Lamb was a fixture in New York social circles; she had connections with many of the old families she chronicled in her historical writings. She also belonged to numerous historical and patriotic societies. She was twice invited to the White House: President Grover Cleveland gave a dinner in her honor in 1886; in 1889 President Benjamin Harrison recognized her contributions to the centennial celebration of Washington's inauguration with an invitation.

== Works ==
- The Play School Studies (4 vols., Boston, 1869)
- Aunt Mattie's Library, a series of books for children including: "Merry Christmas," "Drifting Goodword," "Fun and Profit" and "Sabbath Schools." (4 vols., Boston, 1871)
- Spicy, chronicles the great Chicago fire (New York, 1873)
- Harper's Magazine, 1876:
  - "Lyme, A Chapter of American Genealogy"
  - "Newark," a complete sketch of that city
  - "Tombs of Old Trinity"
- "State and Society in Washington," Harper's Magazine, Volume 56, Issue 334 (March 1878), pp. 481–500.
- "The Coast Survey," Harper's Magazine, 1879
- The Homes of America (New York, 1879)
- Memorial of Dr.
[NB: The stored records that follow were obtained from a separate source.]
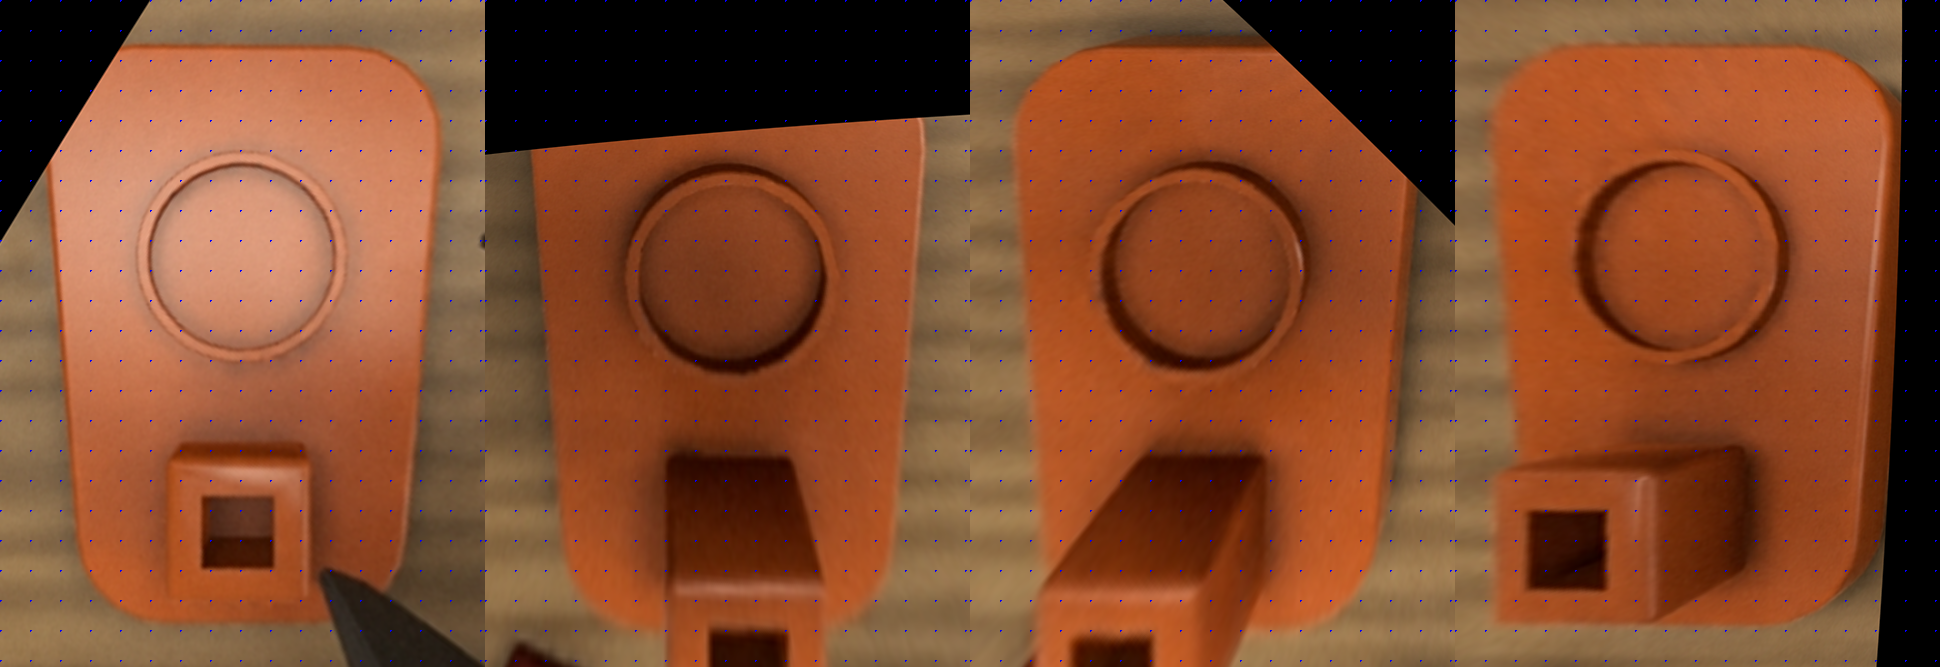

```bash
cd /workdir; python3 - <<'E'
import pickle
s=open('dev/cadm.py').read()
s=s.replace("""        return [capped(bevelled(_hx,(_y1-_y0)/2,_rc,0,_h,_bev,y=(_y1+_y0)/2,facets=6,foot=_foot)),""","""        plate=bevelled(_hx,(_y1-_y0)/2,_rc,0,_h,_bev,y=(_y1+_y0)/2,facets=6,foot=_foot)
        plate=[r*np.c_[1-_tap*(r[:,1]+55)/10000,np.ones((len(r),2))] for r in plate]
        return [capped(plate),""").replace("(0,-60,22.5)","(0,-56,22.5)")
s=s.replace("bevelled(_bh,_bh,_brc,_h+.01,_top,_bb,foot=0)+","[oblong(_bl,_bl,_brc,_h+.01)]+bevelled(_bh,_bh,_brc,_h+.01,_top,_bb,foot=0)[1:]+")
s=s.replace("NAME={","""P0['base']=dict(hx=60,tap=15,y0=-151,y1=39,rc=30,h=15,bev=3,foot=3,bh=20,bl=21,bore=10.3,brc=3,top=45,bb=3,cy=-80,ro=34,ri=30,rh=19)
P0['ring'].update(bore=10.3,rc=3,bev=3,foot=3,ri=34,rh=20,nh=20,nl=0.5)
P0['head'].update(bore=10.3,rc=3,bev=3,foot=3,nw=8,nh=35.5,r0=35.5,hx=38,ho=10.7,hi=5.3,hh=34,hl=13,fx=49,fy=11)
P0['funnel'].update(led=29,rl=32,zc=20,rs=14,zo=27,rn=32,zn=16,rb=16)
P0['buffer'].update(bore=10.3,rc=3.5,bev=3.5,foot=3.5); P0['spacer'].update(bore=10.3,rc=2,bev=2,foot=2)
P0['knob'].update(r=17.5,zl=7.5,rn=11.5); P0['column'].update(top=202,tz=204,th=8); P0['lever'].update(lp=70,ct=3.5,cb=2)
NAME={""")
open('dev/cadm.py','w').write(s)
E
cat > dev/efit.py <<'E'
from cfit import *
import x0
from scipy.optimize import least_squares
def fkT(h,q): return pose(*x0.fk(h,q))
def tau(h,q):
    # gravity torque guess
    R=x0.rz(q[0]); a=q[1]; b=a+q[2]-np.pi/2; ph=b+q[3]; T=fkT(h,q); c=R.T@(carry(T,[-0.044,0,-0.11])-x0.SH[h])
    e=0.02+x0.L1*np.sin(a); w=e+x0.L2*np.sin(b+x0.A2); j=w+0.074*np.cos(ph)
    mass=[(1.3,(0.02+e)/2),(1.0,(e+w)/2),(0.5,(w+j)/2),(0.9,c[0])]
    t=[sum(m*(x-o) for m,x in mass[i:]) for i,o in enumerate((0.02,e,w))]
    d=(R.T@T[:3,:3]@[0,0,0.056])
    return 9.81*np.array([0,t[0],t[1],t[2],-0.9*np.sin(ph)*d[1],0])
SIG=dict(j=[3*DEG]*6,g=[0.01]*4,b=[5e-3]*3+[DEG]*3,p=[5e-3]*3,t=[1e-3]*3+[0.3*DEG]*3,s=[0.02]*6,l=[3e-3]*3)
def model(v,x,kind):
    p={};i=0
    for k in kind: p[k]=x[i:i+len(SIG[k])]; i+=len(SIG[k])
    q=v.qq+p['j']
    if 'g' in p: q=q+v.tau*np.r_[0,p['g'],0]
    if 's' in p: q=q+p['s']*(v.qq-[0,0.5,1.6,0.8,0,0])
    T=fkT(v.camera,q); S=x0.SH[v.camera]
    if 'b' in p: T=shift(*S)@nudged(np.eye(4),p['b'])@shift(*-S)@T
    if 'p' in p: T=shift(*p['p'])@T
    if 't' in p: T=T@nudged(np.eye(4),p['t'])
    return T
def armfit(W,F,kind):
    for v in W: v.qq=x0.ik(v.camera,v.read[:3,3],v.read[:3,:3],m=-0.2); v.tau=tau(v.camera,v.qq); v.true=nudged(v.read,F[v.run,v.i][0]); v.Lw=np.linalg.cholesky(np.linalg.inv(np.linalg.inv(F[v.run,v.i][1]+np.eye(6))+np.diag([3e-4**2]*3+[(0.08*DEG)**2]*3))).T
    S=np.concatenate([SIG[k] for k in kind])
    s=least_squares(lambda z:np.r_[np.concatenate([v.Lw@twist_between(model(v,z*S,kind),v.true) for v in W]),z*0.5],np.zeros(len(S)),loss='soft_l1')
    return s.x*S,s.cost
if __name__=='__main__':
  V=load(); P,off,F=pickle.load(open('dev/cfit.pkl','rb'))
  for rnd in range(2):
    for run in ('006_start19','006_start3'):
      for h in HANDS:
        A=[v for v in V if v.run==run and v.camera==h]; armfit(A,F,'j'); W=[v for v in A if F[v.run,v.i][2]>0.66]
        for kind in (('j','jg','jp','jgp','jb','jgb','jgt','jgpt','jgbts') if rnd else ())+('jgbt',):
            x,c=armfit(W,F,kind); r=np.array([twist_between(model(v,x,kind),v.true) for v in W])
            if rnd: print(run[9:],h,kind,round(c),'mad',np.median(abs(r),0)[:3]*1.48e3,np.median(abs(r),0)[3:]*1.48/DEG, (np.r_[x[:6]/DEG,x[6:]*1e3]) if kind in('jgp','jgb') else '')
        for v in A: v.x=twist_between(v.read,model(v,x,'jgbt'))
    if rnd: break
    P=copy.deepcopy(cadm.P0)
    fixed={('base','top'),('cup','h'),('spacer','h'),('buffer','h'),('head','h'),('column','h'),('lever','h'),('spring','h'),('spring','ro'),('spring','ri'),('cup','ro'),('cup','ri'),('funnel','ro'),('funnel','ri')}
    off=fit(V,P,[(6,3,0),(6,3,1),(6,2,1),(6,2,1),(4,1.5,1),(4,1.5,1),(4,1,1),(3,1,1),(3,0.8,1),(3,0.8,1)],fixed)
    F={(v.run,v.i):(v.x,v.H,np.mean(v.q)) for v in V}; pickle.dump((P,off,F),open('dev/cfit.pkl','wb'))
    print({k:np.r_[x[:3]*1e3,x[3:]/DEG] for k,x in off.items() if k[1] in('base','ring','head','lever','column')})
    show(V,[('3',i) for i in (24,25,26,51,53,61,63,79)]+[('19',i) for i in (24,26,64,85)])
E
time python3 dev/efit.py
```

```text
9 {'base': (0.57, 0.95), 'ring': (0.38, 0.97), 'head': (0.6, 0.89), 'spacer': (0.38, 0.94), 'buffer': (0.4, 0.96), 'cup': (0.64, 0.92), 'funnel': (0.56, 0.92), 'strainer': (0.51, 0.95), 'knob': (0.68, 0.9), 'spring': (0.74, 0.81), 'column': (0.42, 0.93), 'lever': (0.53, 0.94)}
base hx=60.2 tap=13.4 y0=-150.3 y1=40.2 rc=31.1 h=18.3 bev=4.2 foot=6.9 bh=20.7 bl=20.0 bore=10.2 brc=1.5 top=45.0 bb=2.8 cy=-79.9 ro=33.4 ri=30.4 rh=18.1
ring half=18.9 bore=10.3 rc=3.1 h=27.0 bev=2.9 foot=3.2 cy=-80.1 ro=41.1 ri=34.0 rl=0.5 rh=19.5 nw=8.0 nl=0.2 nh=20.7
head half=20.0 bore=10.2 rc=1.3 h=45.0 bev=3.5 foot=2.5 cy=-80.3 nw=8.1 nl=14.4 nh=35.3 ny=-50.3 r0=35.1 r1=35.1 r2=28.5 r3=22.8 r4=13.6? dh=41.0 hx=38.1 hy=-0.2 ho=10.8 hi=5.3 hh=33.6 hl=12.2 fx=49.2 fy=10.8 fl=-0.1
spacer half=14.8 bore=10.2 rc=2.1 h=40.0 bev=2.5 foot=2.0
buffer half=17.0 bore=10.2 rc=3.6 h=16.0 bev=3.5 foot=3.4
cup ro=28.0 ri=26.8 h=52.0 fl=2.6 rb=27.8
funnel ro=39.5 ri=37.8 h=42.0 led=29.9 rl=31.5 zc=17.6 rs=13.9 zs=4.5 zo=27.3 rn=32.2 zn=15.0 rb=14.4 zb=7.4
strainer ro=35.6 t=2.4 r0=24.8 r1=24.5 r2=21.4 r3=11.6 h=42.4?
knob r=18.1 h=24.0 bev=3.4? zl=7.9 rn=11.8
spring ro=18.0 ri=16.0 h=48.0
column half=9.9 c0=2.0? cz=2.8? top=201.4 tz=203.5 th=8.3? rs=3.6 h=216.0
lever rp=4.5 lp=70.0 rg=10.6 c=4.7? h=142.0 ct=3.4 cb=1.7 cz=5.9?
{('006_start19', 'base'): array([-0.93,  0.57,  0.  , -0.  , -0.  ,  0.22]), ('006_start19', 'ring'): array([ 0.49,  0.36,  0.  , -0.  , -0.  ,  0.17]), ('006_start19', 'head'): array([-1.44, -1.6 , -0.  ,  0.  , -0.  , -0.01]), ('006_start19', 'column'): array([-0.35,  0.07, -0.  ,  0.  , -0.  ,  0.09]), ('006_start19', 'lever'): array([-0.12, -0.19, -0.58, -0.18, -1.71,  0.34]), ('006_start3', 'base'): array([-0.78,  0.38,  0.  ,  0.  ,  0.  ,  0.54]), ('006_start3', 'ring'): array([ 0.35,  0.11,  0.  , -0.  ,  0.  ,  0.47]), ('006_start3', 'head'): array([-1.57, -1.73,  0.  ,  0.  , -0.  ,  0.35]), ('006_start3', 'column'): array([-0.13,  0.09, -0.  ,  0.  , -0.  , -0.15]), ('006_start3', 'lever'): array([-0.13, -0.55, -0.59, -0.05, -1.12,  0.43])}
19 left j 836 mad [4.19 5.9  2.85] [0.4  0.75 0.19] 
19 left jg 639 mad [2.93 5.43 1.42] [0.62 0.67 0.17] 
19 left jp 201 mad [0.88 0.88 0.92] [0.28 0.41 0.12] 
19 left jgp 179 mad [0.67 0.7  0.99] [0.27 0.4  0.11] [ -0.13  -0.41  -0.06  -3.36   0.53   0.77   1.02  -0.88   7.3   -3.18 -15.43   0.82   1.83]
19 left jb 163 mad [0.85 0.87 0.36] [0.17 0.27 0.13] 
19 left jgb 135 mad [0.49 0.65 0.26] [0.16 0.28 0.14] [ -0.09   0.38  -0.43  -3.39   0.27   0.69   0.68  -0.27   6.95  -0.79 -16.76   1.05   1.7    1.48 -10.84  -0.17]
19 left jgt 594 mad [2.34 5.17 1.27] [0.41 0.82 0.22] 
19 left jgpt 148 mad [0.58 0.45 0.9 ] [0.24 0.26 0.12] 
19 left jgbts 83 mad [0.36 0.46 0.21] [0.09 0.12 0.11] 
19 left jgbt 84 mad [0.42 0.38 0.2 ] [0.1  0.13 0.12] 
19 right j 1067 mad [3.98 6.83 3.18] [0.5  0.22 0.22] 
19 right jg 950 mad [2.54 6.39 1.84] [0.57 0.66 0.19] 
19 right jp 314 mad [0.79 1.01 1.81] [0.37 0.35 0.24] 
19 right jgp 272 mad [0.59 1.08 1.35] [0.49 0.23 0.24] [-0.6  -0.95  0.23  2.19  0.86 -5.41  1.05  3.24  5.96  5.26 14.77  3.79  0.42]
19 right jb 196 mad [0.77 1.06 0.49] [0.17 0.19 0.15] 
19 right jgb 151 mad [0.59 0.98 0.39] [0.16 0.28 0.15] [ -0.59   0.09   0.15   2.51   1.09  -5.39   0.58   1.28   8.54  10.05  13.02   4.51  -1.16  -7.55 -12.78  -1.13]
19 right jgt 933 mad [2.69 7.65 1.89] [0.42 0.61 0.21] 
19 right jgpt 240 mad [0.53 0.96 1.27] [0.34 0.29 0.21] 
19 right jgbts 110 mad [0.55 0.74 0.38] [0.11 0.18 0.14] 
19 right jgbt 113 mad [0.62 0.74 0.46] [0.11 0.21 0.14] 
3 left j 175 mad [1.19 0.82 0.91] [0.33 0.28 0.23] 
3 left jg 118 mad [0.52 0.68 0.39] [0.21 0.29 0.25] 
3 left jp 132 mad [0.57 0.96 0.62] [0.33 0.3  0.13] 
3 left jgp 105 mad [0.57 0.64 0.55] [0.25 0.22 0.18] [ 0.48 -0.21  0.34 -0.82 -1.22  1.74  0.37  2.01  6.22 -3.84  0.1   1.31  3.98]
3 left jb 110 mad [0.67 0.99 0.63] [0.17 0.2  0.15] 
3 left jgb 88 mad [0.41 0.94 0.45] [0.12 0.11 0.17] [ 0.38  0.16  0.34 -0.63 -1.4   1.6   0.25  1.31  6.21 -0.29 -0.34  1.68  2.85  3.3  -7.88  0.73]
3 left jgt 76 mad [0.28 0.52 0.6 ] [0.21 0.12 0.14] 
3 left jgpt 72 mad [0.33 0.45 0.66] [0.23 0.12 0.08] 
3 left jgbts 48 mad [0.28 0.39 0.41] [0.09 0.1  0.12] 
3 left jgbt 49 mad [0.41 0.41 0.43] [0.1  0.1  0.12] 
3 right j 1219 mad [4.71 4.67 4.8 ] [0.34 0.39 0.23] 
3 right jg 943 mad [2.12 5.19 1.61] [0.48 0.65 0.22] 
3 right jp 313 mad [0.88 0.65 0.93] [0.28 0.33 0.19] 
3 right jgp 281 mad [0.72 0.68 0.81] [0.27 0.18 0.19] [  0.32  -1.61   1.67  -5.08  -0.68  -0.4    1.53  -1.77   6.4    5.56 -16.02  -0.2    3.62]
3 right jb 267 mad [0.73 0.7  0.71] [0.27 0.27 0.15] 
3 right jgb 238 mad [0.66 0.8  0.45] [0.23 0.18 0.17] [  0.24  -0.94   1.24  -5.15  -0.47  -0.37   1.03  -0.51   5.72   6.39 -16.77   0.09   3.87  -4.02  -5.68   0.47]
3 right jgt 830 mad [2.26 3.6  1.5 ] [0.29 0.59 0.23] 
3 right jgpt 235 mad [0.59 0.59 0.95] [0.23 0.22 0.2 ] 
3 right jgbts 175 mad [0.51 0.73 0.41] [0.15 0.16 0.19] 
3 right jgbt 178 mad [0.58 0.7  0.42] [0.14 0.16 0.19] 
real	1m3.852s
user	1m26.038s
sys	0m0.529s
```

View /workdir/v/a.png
J. D. Russ, a philanthropist (New York, 1880)
- The Christmas Owl: A Budget of Entertainment, editor, collection of poems shaped like an owl (New York, 1881)
- The Christmas Basket Holiday Entertainment, editor, shaped like an basket (New York, 1882)
- Snow and Sunshine (New York, 1882)
- "The American Life Saving Service," Harper's Magazine, 1882
- "Historical Sketch of New York," for the Tenth United States Census, 1883
- Wall Street in History (New York, 1883)
- Magazine of American History, 1884
  - "Unsuccessful Candidates for the Presidency of the Nation"
  - "The Van Rensselaer Manor"
- Magazine of American History, 1885
  - "The Framers of the Constitution"
  - "The Manor of Gardiner's Island"
  - "Sketch of Major-General John A. Dix"
- Magazine of American History, 1886
  - "The Van Cortlandt Manor House"
  - "Historic Homes in Lafayette Place"
  - "The Founder, Presidents and Homes of the New York Historical Society"
- Magazine of American History, 1887
  - "The Historic Homes of our Presidents"
  - "Historic Homes on Golden Hills"
  - "The Manor of Shelter Island"
- Magazine of American History, 1888
  - "Foundation of Civil Government beyond the Ohio River, 1788-1888"
  - "The Inauguration of Washington in 1789," written by special request of the New York Historical Society
- Magazine of American History, 1889
  - "Historic Homes and Landmarks in New York," three papers
  - "The Story of the Washington Centennial"
- Magazine of American History, 1890
  - "America's Congress of Historical Scholars"
  - "Our South American Neighbors"
  - "American Outgrowths of Continental Europe"
  - "The Golden Age of Colonial New York"
- "Formative Influences," The Forum, 1890
- Magazine of American History, 1891
  - "William H. Seward, a Great Public Character"
  - "Glimpses of the Railroad in History"
  - "The Royal Society of Canada"
  - "Some Interesting Facts about Electricity"
  - "A Group of Columbus Portraits"
  - "Judge Charles Johnson McCurdy"
- Magazine of American History, 1892
  - "The Walters Collection of Art Treasures"
  - "Progression of Steam Navigation, 1807-1892"
- The History of the City of New York: Its Origin, Rise, and Progress. (2 vols.) 1877-81 (her most noted work, the product of about fifteen years of patient labor and research)

She wrote about 50 shorter stories, and more than 100 historical and other papers in magazines.

== Death ==
Martha Lamb died of pneumonia in New York on January 2, 1893. Her funeral service was held at the Madison Square Presbyterian Church and she was buried in Spring Grove Cemetery in Florence, Massachusetts.